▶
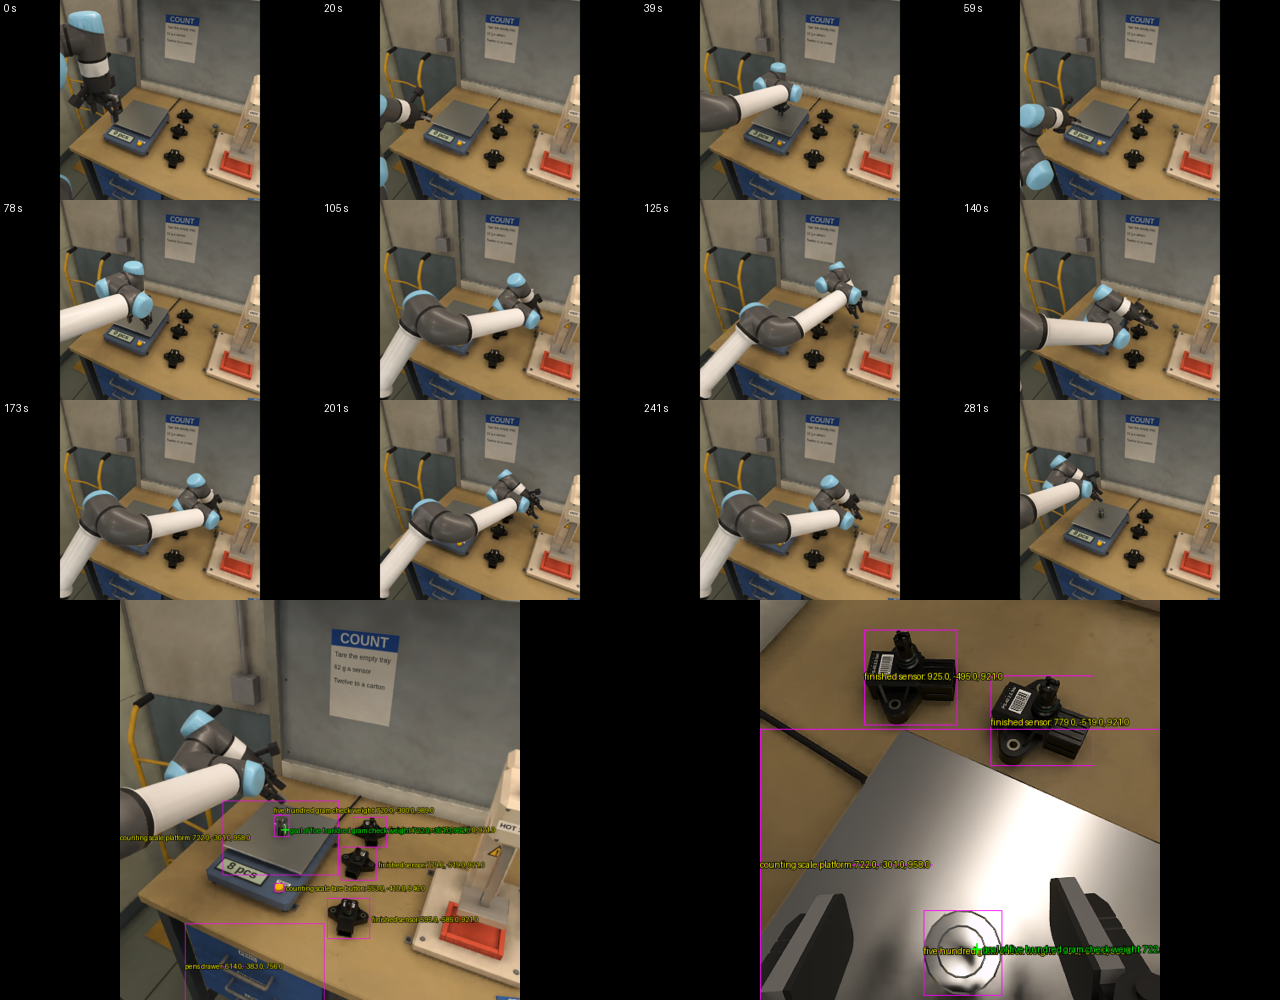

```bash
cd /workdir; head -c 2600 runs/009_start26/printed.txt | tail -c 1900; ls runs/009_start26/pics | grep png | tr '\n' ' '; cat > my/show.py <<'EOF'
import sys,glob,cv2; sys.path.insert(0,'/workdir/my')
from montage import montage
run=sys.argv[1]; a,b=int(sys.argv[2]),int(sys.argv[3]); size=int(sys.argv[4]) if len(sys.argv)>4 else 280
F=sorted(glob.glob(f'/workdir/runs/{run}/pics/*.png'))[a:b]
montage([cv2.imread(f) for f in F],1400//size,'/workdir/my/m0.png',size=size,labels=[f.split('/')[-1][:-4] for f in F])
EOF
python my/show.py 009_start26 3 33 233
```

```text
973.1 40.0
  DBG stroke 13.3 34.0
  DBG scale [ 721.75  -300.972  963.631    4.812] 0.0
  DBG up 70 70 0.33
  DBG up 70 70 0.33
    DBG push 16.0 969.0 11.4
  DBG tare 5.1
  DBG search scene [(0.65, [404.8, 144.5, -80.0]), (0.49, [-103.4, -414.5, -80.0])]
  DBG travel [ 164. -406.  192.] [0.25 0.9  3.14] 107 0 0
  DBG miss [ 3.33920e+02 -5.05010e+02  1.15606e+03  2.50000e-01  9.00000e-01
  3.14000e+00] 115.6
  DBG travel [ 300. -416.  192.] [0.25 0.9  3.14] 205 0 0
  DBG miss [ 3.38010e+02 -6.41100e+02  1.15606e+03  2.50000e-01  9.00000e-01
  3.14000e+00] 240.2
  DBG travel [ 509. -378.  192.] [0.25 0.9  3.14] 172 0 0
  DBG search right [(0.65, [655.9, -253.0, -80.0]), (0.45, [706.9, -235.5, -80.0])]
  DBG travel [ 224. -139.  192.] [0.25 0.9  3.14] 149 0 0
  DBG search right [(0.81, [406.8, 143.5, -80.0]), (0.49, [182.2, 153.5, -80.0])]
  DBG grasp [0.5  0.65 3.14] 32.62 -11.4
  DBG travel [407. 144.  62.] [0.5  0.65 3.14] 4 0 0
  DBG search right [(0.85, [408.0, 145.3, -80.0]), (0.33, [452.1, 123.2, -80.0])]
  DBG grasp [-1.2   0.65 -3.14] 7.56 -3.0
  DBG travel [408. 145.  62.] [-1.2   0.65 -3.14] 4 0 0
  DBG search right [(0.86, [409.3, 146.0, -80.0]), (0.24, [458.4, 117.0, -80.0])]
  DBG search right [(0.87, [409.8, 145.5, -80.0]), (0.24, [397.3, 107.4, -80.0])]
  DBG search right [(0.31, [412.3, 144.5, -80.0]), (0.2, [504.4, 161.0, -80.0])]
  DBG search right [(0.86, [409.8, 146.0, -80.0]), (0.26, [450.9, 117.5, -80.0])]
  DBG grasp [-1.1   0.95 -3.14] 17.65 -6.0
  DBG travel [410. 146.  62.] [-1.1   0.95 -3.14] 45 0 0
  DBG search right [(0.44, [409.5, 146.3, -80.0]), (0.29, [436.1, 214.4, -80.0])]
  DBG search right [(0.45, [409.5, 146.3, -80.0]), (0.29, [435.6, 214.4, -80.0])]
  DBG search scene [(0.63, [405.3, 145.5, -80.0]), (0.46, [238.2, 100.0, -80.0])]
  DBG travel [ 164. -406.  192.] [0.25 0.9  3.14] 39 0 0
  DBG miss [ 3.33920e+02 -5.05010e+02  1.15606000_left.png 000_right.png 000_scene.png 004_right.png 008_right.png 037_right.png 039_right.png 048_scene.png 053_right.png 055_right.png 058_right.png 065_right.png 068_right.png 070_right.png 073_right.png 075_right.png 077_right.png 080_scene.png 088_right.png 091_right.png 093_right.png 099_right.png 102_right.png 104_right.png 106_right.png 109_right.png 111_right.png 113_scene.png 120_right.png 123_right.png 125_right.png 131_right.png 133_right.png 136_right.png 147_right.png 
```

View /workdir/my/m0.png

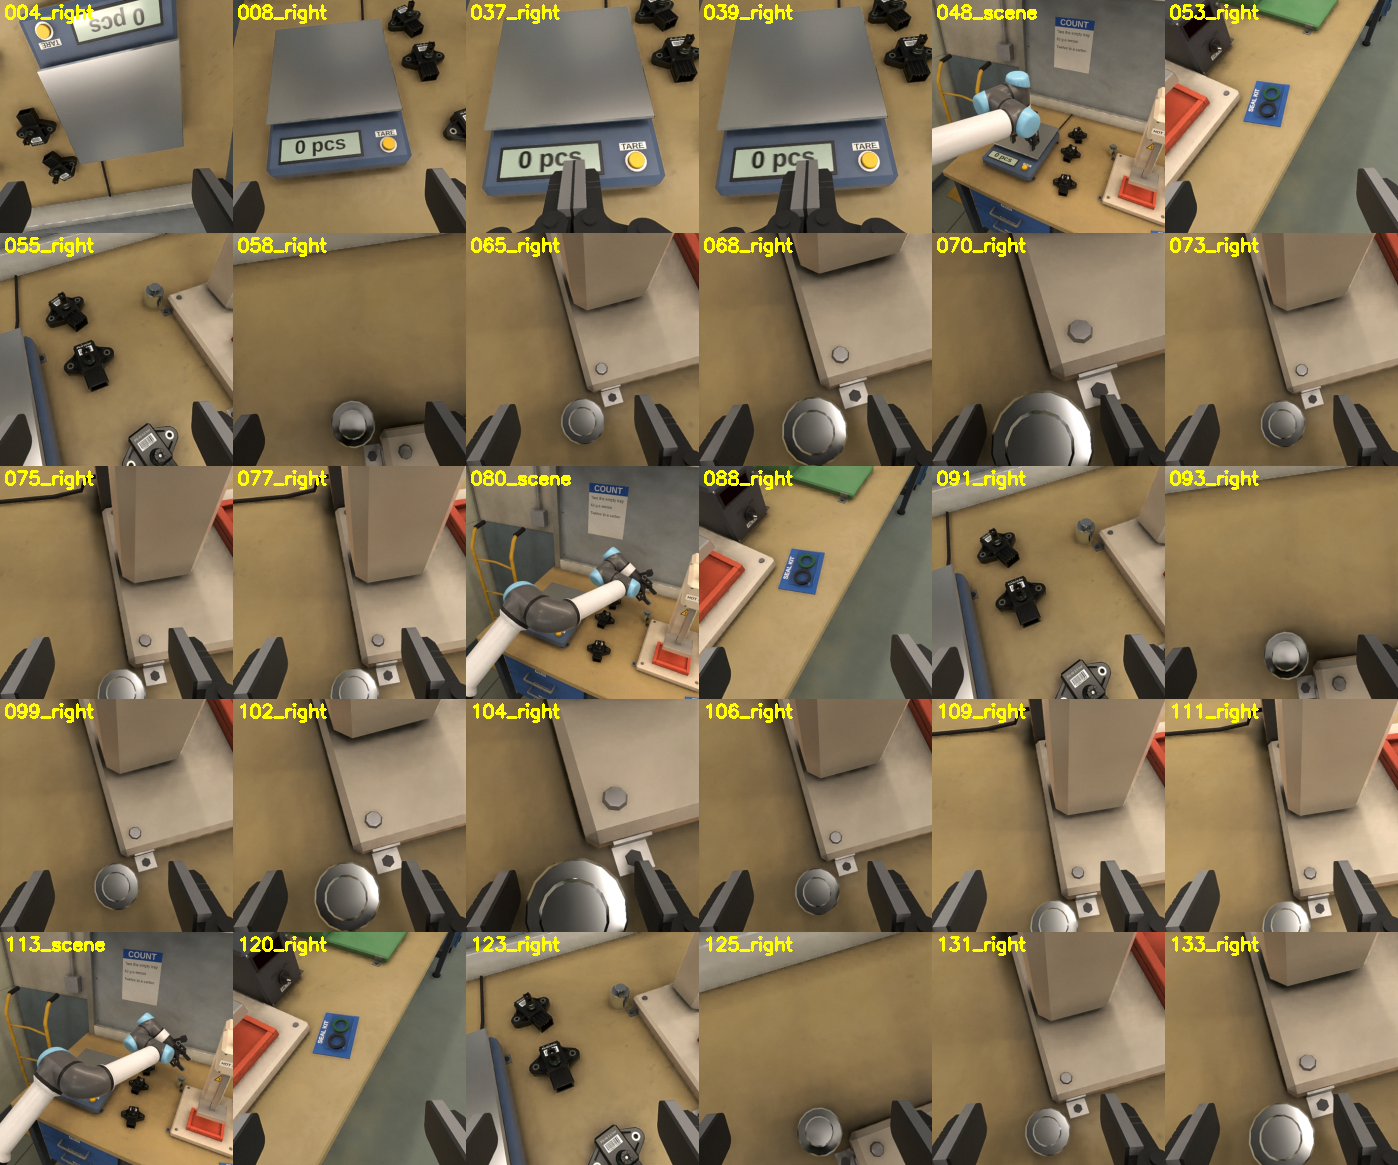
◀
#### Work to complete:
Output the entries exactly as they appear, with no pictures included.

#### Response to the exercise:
```bash
cd /workdir; head -c 2600 runs/009_start26/printed.txt | tail -c 1900; ls runs/009_start26/pics | grep png | tr '\n' ' '; cat > my/show.py <<'EOF'
import sys,glob,cv2; sys.path.insert(0,'/workdir/my')
from montage import montage
run=sys.argv[1]; a,b=int(sys.argv[2]),int(sys.argv[3]); size=int(sys.argv[4]) if len(sys.argv)>4 else 280
F=sorted(glob.glob(f'/workdir/runs/{run}/pics/*.png'))[a:b]
montage([cv2.imread(f) for f in F],1400//size,'/workdir/my/m0.png',size=size,labels=[f.split('/')[-1][:-4] for f in F])
EOF
python my/show.py 009_start26 3 33 233
```

```text
973.1 40.0
  DBG stroke 13.3 34.0
  DBG scale [ 721.75  -300.972  963.631    4.812] 0.0
  DBG up 70 70 0.33
  DBG up 70 70 0.33
    DBG push 16.0 969.0 11.4
  DBG tare 5.1
  DBG search scene [(0.65, [404.8, 144.5, -80.0]), (0.49, [-103.4, -414.5, -80.0])]
  DBG travel [ 164. -406.  192.] [0.25 0.9  3.14] 107 0 0
  DBG miss [ 3.33920e+02 -5.05010e+02  1.15606e+03  2.50000e-01  9.00000e-01
  3.14000e+00] 115.6
  DBG travel [ 300. -416.  192.] [0.25 0.9  3.14] 205 0 0
  DBG miss [ 3.38010e+02 -6.41100e+02  1.15606e+03  2.50000e-01  9.00000e-01
  3.14000e+00] 240.2
  DBG travel [ 509. -378.  192.] [0.25 0.9  3.14] 172 0 0
  DBG search right [(0.65, [655.9, -253.0, -80.0]), (0.45, [706.9, -235.5, -80.0])]
  DBG travel [ 224. -139.  192.] [0.25 0.9  3.14] 149 0 0
  DBG search right [(0.81, [406.8, 143.5, -80.0]), (0.49, [182.2, 153.5, -80.0])]
  DBG grasp [0.5  0.65 3.14] 32.62 -11.4
  DBG travel [407. 144.  62.] [0.5  0.65 3.14] 4 0 0
  DBG search right [(0.85, [408.0, 145.3, -80.0]), (0.33, [452.1, 123.2, -80.0])]
  DBG grasp [-1.2   0.65 -3.14] 7.56 -3.0
  DBG travel [408. 145.  62.] [-1.2   0.65 -3.14] 4 0 0
  DBG search right [(0.86, [409.3, 146.0, -80.0]), (0.24, [458.4, 117.0, -80.0])]
  DBG search right [(0.87, [409.8, 145.5, -80.0]), (0.24, [397.3, 107.4, -80.0])]
  DBG search right [(0.31, [412.3, 144.5, -80.0]), (0.2, [504.4, 161.0, -80.0])]
  DBG search right [(0.86, [409.8, 146.0, -80.0]), (0.26, [450.9, 117.5, -80.0])]
  DBG grasp [-1.1   0.95 -3.14] 17.65 -6.0
  DBG travel [410. 146.  62.] [-1.1   0.95 -3.14] 45 0 0
  DBG search right [(0.44, [409.5, 146.3, -80.0]), (0.29, [436.1, 214.4, -80.0])]
  DBG search right [(0.45, [409.5, 146.3, -80.0]), (0.29, [435.6, 214.4, -80.0])]
  DBG search scene [(0.63, [405.3, 145.5, -80.0]), (0.46, [238.2, 100.0, -80.0])]
  DBG travel [ 164. -406.  192.] [0.25 0.9  3.14] 39 0 0
  DBG miss [ 3.33920e+02 -5.05010e+02  1.15606000_left.png 000_right.png 000_scene.png 004_right.png 008_right.png 037_right.png 039_right.png 048_scene.png 053_right.png 055_right.png 058_right.png 065_right.png 068_right.png 070_right.png 073_right.png 075_right.png 077_right.png 080_scene.png 088_right.png 091_right.png 093_right.png 099_right.png 102_right.png 104_right.png 106_right.png 109_right.png 111_right.png 113_scene.png 120_right.png 123_right.png 125_right.png 131_right.png 133_right.png 136_right.png 147_right.png 
```

View /workdir/my/m0.png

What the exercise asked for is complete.